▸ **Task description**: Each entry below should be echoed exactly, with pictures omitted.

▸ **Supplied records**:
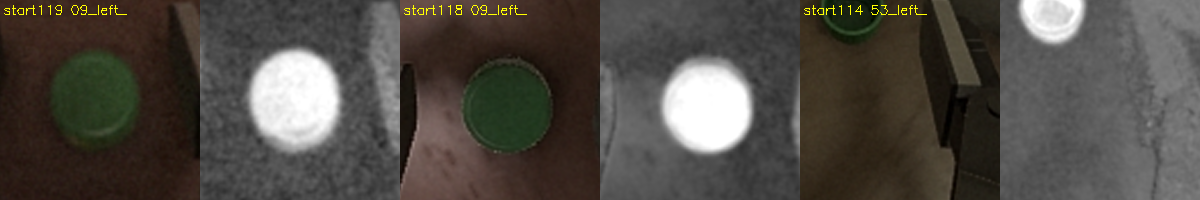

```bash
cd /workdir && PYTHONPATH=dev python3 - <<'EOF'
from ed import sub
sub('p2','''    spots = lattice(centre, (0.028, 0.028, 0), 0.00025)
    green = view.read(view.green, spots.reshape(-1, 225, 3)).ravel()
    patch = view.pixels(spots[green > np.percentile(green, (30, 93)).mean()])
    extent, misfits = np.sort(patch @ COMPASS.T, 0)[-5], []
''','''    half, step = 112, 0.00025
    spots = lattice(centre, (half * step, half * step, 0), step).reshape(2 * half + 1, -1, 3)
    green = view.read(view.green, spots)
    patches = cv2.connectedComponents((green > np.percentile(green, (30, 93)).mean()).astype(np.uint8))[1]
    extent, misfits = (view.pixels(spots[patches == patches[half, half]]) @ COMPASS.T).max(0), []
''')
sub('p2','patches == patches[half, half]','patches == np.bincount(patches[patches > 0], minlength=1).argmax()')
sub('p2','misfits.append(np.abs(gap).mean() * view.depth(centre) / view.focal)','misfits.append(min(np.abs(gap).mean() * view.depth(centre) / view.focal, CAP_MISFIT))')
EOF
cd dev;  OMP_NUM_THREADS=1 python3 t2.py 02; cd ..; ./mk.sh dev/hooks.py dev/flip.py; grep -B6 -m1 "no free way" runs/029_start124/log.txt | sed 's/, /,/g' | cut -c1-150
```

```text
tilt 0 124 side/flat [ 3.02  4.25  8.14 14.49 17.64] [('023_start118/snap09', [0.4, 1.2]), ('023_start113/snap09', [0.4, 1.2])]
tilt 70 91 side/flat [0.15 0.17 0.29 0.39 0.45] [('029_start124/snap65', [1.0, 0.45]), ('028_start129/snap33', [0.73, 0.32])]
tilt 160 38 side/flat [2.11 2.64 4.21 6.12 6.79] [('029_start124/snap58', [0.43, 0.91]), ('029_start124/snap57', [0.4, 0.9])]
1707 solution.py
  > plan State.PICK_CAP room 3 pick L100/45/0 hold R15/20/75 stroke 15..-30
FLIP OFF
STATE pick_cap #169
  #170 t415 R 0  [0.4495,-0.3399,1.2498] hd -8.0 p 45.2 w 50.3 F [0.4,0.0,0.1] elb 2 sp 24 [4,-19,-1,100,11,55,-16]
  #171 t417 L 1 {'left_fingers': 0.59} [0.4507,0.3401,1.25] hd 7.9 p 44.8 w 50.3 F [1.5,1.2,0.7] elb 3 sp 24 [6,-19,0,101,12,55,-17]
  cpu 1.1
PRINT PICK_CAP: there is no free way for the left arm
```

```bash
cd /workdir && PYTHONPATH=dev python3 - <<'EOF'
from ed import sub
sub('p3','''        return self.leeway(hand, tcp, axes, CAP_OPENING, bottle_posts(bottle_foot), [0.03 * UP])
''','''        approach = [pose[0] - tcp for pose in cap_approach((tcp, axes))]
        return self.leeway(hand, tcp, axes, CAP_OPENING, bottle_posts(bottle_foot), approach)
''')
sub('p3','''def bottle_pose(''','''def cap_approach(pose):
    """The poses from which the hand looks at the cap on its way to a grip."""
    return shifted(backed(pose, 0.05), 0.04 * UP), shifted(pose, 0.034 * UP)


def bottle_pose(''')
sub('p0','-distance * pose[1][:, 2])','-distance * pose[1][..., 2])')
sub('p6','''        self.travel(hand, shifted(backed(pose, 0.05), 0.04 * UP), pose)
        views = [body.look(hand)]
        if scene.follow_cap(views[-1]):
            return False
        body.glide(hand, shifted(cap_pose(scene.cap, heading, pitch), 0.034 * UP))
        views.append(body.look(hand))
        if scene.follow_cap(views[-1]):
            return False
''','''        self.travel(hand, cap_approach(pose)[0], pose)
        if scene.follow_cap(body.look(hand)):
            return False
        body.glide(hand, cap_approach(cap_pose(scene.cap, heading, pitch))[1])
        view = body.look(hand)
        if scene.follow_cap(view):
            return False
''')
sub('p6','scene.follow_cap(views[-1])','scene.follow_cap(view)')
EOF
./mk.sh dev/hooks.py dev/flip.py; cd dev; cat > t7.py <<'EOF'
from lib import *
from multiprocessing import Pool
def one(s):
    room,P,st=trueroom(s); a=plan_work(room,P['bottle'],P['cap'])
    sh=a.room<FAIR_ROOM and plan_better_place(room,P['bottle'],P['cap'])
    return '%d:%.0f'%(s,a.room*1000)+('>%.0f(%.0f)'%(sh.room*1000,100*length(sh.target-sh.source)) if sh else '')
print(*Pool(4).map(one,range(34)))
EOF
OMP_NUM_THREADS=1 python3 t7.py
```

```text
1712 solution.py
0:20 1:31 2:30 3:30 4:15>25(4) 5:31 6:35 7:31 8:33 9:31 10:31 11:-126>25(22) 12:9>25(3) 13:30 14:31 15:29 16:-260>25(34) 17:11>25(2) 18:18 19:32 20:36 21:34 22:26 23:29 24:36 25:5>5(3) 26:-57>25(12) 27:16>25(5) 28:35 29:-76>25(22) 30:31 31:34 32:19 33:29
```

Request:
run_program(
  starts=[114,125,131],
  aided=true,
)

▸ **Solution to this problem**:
```bash
cd /workdir && PYTHONPATH=dev python3 - <<'EOF'
from ed import sub
sub('p2','''    spots = lattice(centre, (0.028, 0.028, 0), 0.00025)
    green = view.read(view.green, spots.reshape(-1, 225, 3)).ravel()
    patch = view.pixels(spots[green > np.percentile(green, (30, 93)).mean()])
    extent, misfits = np.sort(patch @ COMPASS.T, 0)[-5], []
''','''    half, step = 112, 0.00025
    spots = lattice(centre, (half * step, half * step, 0), step).reshape(2 * half + 1, -1, 3)
    green = view.read(view.green, spots)
    patches = cv2.connectedComponents((green > np.percentile(green, (30, 93)).mean()).astype(np.uint8))[1]
    extent, misfits = (view.pixels(spots[patches == patches[half, half]]) @ COMPASS.T).max(0), []
''')
sub('p2','patches == patches[half, half]','patches == np.bincount(patches[patches > 0], minlength=1).argmax()')
sub('p2','misfits.append(np.abs(gap).mean() * view.depth(centre) / view.focal)','misfits.append(min(np.abs(gap).mean() * view.depth(centre) / view.focal, CAP_MISFIT))')
EOF
cd dev;  OMP_NUM_THREADS=1 python3 t2.py 02; cd ..; ./mk.sh dev/hooks.py dev/flip.py; grep -B6 -m1 "no free way" runs/029_start124/log.txt | sed 's/, /,/g' | cut -c1-150
```

```text
tilt 0 124 side/flat [ 3.02  4.25  8.14 14.49 17.64] [('023_start118/snap09', [0.4, 1.2]), ('023_start113/snap09', [0.4, 1.2])]
tilt 70 91 side/flat [0.15 0.17 0.29 0.39 0.45] [('029_start124/snap65', [1.0, 0.45]), ('028_start129/snap33', [0.73, 0.32])]
tilt 160 38 side/flat [2.11 2.64 4.21 6.12 6.79] [('029_start124/snap58', [0.43, 0.91]), ('029_start124/snap57', [0.4, 0.9])]
1707 solution.py
  > plan State.PICK_CAP room 3 pick L100/45/0 hold R15/20/75 stroke 15..-30
FLIP OFF
STATE pick_cap #169
  #170 t415 R 0  [0.4495,-0.3399,1.2498] hd -8.0 p 45.2 w 50.3 F [0.4,0.0,0.1] elb 2 sp 24 [4,-19,-1,100,11,55,-16]
  #171 t417 L 1 {'left_fingers': 0.59} [0.4507,0.3401,1.25] hd 7.9 p 44.8 w 50.3 F [1.5,1.2,0.7] elb 3 sp 24 [6,-19,0,101,12,55,-17]
  cpu 1.1
PRINT PICK_CAP: there is no free way for the left arm
```

```bash
cd /workdir && PYTHONPATH=dev python3 - <<'EOF'
from ed import sub
sub('p3','''        return self.leeway(hand, tcp, axes, CAP_OPENING, bottle_posts(bottle_foot), [0.03 * UP])
''','''        approach = [pose[0] - tcp for pose in cap_approach((tcp, axes))]
        return self.leeway(hand, tcp, axes, CAP_OPENING, bottle_posts(bottle_foot), approach)
''')
sub('p3','''def bottle_pose(''','''def cap_approach(pose):
    """The poses from which the hand looks at the cap on its way to a grip."""
    return shifted(backed(pose, 0.05), 0.04 * UP), shifted(pose, 0.034 * UP)


def bottle_pose(''')
sub('p0','-distance * pose[1][:, 2])','-distance * pose[1][..., 2])')
sub('p6','''        self.travel(hand, shifted(backed(pose, 0.05), 0.04 * UP), pose)
        views = [body.look(hand)]
        if scene.follow_cap(views[-1]):
            return False
        body.glide(hand, shifted(cap_pose(scene.cap, heading, pitch), 0.034 * UP))
        views.append(body.look(hand))
        if scene.follow_cap(views[-1]):
            return False
''','''        self.travel(hand, cap_approach(pose)[0], pose)
        if scene.follow_cap(body.look(hand)):
            return False
        body.glide(hand, cap_approach(cap_pose(scene.cap, heading, pitch))[1])
        view = body.look(hand)
        if scene.follow_cap(view):
            return False
''')
sub('p6','scene.follow_cap(views[-1])','scene.follow_cap(view)')
EOF
./mk.sh dev/hooks.py dev/flip.py; cd dev; cat > t7.py <<'EOF'
from lib import *
from multiprocessing import Pool
def one(s):
    room,P,st=trueroom(s); a=plan_work(room,P['bottle'],P['cap'])
    sh=a.room<FAIR_ROOM and plan_better_place(room,P['bottle'],P['cap'])
    return '%d:%.0f'%(s,a.room*1000)+('>%.0f(%.0f)'%(sh.room*1000,100*length(sh.target-sh.source)) if sh else '')
print(*Pool(4).map(one,range(34)))
EOF
OMP_NUM_THREADS=1 python3 t7.py
```

```text
1712 solution.py
0:20 1:31 2:30 3:30 4:15>25(4) 5:31 6:35 7:31 8:33 9:31 10:31 11:-126>25(22) 12:9>25(3) 13:30 14:31 15:29 16:-260>25(34) 17:11>25(2) 18:18 19:32 20:36 21:34 22:26 23:29 24:36 25:5>5(3) 26:-57>25(12) 27:16>25(5) 28:35 29:-76>25(22) 30:31 31:34 32:19 33:29
```

Request:
run_program(
  starts=[114,125,131],
  aided=true,
)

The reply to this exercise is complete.